Conner Avenue | The Factory That Made Vipers
The Viper was assembled at Conner Avenue Assembly on East Conner Avenue in Detroit, a plant that FCA opened specifically for Viper production in 1995. Workers there assembled the car largely by hand. The plant was not automated in the conventional automotive sense. Each Viper took roughly three days to build, a process that required skilled technicians rather than robotic assembly lines.
FCA used Conner Avenue as a demonstration facility and tourist attraction during its peak years, offering public tours that highlighted the hand-built nature of the car. After Viper production ended in 2017, the plant was repurposed. It no longer builds Vipers. The physical infrastructure of the program — the tooling, the fixtures, the supply relationships — has been wound down.
Restarting Viper production would not simply mean turning a key. It would mean rebuilding a supply chain, retooling a facility, recertifying the car to current safety standards, and funding an entirely new engineering program. None of that is in motion.
What Dodge Is Doing Instead
Dodge's performance focus has shifted entirely to the Charger platform. The Charger Daytona is Dodge's first mass-produced EV, using an electric powertrain with what the company calls "fratzonic chambered exhaust" to generate exhaust-style sound through a speaker system. The Charger Six-Pack uses a 3.0-liter turbocharged inline-six engine called the Hurricane, available in standard and high-output configurations.
Neither the Daytona EV nor the Six-Pack is a two-seat sports car. Neither is rear-wheel drive only. Neither has a manual gearbox. Dodge is building volume muscle cars for its traditional buyer base, not low-volume exotics for the collector market. The Viper sat in a different commercial space, one Dodge has chosen not to occupy.
What Collectors Should Know
Kuniskis's confirmation of the Viper's permanent end is relevant to the collector market. Cars without announced successors, built at declining volumes, with manufacturing infrastructure that has been dismantled, tend to appreciate. The 2016 and 2017 ACR variants in particular have already seen meaningful value increases.
The 2016 Dodge Viper ACR now trades for $80,000 to $110,000 at auction for documented Extreme Aero examples, above the original MSRP for the car. As the supply of low-mileage survivors declines — tracked examples accumulate miles and wear quickly — well-preserved street examples will become increasingly rare.

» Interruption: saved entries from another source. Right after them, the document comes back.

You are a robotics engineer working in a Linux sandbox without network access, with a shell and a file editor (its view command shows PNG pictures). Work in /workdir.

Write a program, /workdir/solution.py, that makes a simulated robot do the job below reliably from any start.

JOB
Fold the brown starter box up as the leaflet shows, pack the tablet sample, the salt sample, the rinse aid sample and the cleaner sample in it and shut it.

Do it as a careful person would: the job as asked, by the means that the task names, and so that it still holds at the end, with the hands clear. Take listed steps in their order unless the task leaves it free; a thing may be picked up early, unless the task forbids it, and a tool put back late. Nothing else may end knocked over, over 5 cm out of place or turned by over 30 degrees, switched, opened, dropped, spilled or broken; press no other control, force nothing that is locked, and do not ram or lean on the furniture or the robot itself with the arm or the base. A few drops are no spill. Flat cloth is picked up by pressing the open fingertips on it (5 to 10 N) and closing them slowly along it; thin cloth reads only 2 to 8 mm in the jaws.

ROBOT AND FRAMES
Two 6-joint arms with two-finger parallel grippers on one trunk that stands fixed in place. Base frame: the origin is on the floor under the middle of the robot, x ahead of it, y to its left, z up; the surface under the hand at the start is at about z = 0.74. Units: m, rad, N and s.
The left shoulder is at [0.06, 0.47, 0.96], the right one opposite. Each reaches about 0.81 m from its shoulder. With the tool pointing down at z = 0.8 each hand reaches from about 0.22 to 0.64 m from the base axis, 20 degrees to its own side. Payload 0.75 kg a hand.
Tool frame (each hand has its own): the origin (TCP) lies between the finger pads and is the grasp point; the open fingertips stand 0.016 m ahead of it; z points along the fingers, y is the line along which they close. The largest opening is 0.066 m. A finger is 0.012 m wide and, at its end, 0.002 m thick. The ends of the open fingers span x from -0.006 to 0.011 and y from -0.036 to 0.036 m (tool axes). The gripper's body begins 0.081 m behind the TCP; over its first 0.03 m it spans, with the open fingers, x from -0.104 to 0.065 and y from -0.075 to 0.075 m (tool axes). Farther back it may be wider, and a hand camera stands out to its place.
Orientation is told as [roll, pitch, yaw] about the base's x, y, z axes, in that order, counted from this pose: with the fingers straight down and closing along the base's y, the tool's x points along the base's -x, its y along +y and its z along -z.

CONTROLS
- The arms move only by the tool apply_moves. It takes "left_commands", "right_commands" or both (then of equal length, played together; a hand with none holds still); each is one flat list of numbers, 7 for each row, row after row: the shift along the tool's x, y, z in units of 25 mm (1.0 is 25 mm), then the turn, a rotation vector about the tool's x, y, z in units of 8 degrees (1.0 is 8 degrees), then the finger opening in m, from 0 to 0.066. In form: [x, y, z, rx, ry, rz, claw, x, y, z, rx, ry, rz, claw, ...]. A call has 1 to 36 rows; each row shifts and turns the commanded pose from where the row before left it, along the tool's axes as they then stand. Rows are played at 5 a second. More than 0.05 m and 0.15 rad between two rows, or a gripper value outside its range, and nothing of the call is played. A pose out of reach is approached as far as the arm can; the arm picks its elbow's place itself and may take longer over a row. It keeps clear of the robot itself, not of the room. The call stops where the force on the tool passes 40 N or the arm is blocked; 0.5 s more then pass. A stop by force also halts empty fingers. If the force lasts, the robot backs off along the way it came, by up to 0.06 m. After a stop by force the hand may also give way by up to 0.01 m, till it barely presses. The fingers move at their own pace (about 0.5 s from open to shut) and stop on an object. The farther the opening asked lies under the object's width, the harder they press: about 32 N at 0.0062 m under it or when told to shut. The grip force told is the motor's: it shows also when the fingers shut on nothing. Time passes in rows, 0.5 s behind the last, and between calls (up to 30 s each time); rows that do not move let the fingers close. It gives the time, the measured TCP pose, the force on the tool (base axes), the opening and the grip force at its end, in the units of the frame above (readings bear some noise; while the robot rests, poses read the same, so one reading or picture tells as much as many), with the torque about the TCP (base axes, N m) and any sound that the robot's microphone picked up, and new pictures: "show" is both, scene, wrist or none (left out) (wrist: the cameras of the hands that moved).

Kuniskis's DCT comment adds a specific layer. If any future Dodge sports car in the Viper tradition appeared with a dual-clutch automatic, enthusiasts who want a V10 manual American sports car would have exactly one option: buy what was already built. That scarcity premium is already visible in ACR auction results.
Sources
- ^[1]The DriveCast | The Drive | The podcast where SRT chief Tim Kuniskis confirmed the Viper has reached end of lifecycle and discussed what a modern Viper would require.
- ^[2]Dodge Viper News | MotorTrend | Production history, final year coverage, and sales figures for the Viper program.
- ^[3]FMVSS 214 Side Impact Protection | NHTSA | Federal Motor Vehicle Safety Standard 214 side-impact airbag requirements that affected Viper compliance.